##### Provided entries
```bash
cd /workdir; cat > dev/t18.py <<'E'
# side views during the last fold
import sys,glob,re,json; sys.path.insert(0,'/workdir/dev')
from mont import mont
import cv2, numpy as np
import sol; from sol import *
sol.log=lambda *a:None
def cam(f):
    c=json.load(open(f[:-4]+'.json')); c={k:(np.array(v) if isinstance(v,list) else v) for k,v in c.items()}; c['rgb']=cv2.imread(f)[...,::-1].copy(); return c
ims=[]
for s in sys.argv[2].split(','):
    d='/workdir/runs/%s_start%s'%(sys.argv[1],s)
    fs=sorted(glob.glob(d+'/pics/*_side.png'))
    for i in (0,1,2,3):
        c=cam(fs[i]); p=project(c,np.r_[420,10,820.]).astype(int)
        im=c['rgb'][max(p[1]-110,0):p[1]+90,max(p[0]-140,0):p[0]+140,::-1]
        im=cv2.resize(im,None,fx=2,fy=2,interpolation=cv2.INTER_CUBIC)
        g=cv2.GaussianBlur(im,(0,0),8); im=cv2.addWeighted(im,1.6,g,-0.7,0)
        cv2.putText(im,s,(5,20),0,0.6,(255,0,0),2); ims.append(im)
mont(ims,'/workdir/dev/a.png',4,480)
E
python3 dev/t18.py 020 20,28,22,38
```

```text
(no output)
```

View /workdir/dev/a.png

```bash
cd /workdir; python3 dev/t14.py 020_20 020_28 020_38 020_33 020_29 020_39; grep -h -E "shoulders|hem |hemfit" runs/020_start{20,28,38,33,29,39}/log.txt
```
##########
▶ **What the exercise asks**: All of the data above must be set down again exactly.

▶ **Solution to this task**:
```bash
cd /workdir; cat > dev/t18.py <<'E'
# side views during the last fold
import sys,glob,re,json; sys.path.insert(0,'/workdir/dev')
from mont import mont
import cv2, numpy as np
import sol; from sol import *
sol.log=lambda *a:None
def cam(f):
    c=json.load(open(f[:-4]+'.json')); c={k:(np.array(v) if isinstance(v,list) else v) for k,v in c.items()}; c['rgb']=cv2.imread(f)[...,::-1].copy(); return c
ims=[]
for s in sys.argv[2].split(','):
    d='/workdir/runs/%s_start%s'%(sys.argv[1],s)
    fs=sorted(glob.glob(d+'/pics/*_side.png'))
    for i in (0,1,2,3):
        c=cam(fs[i]); p=project(c,np.r_[420,10,820.]).astype(int)
        im=c['rgb'][max(p[1]-110,0):p[1]+90,max(p[0]-140,0):p[0]+140,::-1]
        im=cv2.resize(im,None,fx=2,fy=2,interpolation=cv2.INTER_CUBIC)
        g=cv2.GaussianBlur(im,(0,0),8); im=cv2.addWeighted(im,1.6,g,-0.7,0)
        cv2.putText(im,s,(5,20),0,0.6,(255,0,0),2); ims.append(im)
mont(ims,'/workdir/dev/a.png',4,480)
E
python3 dev/t18.py 020 20,28,22,38
```

```text
(no output)
```

View /workdir/dev/a.png

```bash
cd /workdir; python3 dev/t14.py 020_20 020_28 020_38 020_33 020_29 020_39; grep -h -E "shoulders|hem |hemfit" runs/020_start{20,28,38,33,29,39}/log.txt
```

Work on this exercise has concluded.